I would vote for making Airflow Plugin to inject your pre-defined macros. Using this method, you can use your pre-defined macro in any Operator without declare anything.

Below are some custom macros that we're using. Example using: {{ macros.dagtz_next_execution_date(ti) }}

from airflow.plugins_manager import AirflowPlugin
from datetime import datetime, timedelta
from airflow.utils.db import provide_session
from airflow.models import DagRun
import pendulum


@provide_session
def _get_dag_run(ti, session=None):
    """Get DagRun obj of the TaskInstance ti

    Args:
        ti (TYPE): the TaskInstance object
        session (None, optional): Not in use

    Returns:
        DagRun obj: the DagRun obj of the TaskInstance ti
    """
    task = ti.task
    dag_run = None
    if hasattr(task, 'dag'):
        dag_run = (
            session.query(DagRun)
            .filter_by(
                dag_id=task.dag.dag_id,
                execution_date=ti.execution_date)
            .first()
        )
        session.expunge_all()
        session.commit()
    return dag_run


def ds_add_no_dash(ds, days):
    """
    Add or subtract days from a YYYYMMDD
    :param ds: anchor date in ``YYYYMMDD`` format to add to
    :type ds: str
    :param days: number of days to add to the ds, you can use negative values
    :type days: int
    >>> ds_add('20150101', 5)
    '20150106'
    >>> ds_add('20150106', -5)
    '20150101'
    """

    ds = datetime.strptime(ds, '%Y%m%d')
    if days:
        ds = ds + timedelta(days)
    return ds.isoformat()[:10].replace('-', '')
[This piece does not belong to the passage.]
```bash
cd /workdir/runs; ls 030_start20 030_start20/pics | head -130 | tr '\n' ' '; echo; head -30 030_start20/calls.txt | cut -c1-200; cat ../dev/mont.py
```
def dagtz_execution_date(ti):
    """get the TaskInstance execution date (in DAG timezone) in pendulum obj

    Args:
        ti (TaskInstance): the TaskInstance object

    Returns:
        pendulum obj: execution_date in pendulum object (in DAG tz)
    """
    execution_date_pdl = pendulum.instance(ti.execution_date)
    dagtz_execution_date_pdl = execution_date_pdl.in_timezone(ti.task.dag.timezone)
    return dagtz_execution_date_pdl


def dagtz_next_execution_date(ti):
    """get the TaskInstance next execution date (in DAG timezone) in pendulum obj

    Args:
        ti (TaskInstance): the TaskInstance object

    Returns:
        pendulum obj: next execution_date in pendulum object (in DAG tz)
    """

    # For manually triggered dagruns that aren't run on a schedule, next/previous
    # schedule dates don't make sense, and should be set to execution date for
    # consistency with how execution_date is set for manually triggered tasks, i.e.
    # triggered_date == execution_date.
    dag_run = _get_dag_run(ti)
    if dag_run and dag_run.external_trigger:
        next_execution_date = ti.execution_date
    else:
        next_execution_date = ti.task.dag.following_schedule(ti.execution_date)

    next_execution_date_pdl = pendulum.instance(next_execution_date)
    dagtz_next_execution_date_pdl = next_execution_date_pdl.in_timezone(ti.task.dag.timezone)
    return dagtz_next_execution_date_pdl


def dagtz_next_ds(ti):
    """get the TaskInstance next execution date (in DAG timezone) in YYYY-MM-DD string
    """
    dagtz_next_execution_date_pdl = dagtz_next_execution_date(ti)
    return dagtz_next_execution_date_pdl.strftime('%Y-%m-%d')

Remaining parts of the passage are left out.